Recent Advances in Machine Learning-Enhanced Joint Inversion of Seismic and Electromagnetic Data

Abstract

Seismic and electromagnetic (EM) imaging are essential tools for characterizing velocity and conductivity. However, the separate inversion of seismic and EM data is challenging due to the noisy measurements, inadequate data collection, and reliance on prior information, consequently resulting in uncertainty and ambiguity of the solutions. Moreover, the two methods are different in sensitivity and spatial resolution, making it difficult to discover consistencies in the inverted models. Joint inversion of seismic and EM data takes advantage of both methods and significantly improves the imaging capability of subsurface structures. In this paper, we review various coupling strategies for the joint inversion of seismic and EM data and highlight the application advances from 1-D to 3-D inversion. Specifically, we investigate the integration of machine learning techniques to tackle ill-posed inverse problems and showcase their effectiveness in coupling.

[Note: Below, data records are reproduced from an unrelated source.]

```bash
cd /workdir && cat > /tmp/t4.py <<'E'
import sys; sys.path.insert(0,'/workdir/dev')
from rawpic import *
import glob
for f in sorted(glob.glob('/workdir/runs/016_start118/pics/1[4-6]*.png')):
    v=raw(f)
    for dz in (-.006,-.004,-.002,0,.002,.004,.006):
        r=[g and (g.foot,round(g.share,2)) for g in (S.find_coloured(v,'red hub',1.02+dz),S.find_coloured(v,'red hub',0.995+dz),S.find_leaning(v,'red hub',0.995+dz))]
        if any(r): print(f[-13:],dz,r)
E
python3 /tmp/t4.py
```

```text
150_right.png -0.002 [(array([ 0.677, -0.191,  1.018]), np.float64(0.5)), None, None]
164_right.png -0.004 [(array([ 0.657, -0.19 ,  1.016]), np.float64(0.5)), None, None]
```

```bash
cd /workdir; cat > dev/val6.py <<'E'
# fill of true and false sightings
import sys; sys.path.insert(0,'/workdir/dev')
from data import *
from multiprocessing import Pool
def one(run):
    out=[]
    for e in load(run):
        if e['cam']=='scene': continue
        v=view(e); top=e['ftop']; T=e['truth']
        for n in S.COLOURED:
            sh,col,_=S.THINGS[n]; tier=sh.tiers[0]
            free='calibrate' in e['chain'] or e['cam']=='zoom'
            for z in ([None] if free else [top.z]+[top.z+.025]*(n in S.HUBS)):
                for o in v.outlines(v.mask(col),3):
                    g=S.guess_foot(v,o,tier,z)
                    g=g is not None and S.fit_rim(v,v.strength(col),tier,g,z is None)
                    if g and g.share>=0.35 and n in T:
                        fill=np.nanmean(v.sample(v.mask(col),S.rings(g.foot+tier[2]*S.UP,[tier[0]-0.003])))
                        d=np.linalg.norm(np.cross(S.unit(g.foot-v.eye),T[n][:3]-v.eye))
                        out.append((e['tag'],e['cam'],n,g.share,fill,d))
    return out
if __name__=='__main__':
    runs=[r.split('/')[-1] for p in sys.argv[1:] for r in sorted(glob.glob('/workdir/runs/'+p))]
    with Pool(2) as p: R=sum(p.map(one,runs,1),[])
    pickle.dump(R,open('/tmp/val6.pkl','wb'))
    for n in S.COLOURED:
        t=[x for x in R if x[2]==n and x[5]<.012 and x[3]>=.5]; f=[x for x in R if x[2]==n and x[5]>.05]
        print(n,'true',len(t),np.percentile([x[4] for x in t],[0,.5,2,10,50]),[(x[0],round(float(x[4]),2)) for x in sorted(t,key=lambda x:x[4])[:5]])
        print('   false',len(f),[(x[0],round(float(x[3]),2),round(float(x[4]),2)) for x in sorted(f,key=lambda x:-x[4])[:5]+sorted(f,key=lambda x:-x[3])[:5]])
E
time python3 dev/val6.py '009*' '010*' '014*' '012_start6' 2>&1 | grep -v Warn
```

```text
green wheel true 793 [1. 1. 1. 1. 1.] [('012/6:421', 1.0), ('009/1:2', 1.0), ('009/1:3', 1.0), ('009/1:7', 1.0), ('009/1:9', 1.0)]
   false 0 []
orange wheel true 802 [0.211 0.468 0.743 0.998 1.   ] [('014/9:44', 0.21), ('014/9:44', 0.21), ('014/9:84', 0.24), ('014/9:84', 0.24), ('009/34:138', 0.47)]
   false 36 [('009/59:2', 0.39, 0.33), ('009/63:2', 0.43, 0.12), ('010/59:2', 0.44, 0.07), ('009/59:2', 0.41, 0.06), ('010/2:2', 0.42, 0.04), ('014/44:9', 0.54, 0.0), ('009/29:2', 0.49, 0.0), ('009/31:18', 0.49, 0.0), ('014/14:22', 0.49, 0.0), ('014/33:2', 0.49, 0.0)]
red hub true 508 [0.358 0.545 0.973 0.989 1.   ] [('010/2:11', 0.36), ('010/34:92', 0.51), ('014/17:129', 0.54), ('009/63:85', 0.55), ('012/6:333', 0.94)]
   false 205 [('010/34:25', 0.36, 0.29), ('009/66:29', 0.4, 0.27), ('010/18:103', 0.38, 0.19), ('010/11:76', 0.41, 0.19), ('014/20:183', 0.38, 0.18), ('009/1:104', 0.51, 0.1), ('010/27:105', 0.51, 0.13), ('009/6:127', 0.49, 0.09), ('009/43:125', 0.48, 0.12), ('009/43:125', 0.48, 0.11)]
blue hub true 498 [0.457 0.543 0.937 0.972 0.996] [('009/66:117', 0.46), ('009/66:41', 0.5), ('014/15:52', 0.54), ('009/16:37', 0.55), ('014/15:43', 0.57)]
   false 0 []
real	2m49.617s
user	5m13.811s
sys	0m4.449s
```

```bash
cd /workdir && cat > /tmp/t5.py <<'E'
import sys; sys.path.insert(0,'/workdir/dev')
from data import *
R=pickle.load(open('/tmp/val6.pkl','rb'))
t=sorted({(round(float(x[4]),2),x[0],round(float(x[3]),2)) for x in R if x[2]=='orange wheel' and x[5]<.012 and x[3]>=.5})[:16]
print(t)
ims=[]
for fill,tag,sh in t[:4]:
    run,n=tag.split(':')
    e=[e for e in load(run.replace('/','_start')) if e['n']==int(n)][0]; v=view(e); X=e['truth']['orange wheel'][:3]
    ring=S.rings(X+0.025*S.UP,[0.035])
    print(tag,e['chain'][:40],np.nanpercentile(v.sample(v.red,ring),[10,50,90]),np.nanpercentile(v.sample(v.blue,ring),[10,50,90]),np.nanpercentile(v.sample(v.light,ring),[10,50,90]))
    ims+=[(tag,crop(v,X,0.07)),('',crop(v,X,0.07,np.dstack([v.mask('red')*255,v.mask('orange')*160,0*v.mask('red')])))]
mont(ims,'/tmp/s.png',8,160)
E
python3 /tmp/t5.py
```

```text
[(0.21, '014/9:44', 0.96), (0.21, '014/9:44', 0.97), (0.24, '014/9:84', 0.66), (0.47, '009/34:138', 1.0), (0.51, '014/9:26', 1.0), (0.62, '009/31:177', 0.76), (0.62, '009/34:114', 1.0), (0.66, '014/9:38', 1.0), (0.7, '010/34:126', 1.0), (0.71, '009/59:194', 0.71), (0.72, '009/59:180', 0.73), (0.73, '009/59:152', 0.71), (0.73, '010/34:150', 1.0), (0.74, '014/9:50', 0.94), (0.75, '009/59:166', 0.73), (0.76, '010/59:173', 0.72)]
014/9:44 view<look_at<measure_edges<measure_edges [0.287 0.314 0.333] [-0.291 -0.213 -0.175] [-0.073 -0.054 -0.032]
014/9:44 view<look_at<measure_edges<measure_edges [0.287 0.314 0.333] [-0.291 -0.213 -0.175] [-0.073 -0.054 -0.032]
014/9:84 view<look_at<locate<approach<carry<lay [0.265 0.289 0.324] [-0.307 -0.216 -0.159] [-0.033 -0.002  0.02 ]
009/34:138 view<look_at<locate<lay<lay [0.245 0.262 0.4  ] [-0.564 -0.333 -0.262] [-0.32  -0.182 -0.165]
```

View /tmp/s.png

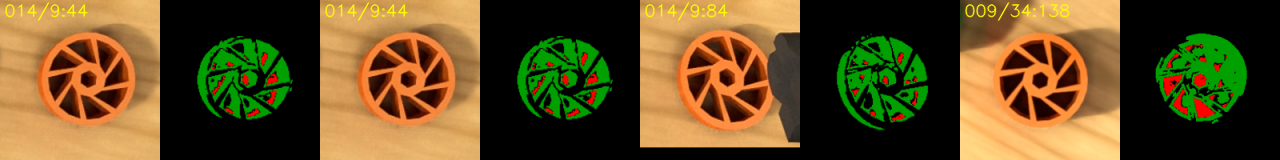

Following this, we construct a deep-learning-based joint inversion workflow and provide a synthetic test to demonstrate its superiority by applying an attention mechanism, which enhances the model’s capability to focus on specific features within the data. This study proves the potential of integrating artificial intelligence into joint inversion and understanding the deep Earth interior by incorporating multiple geophysical data.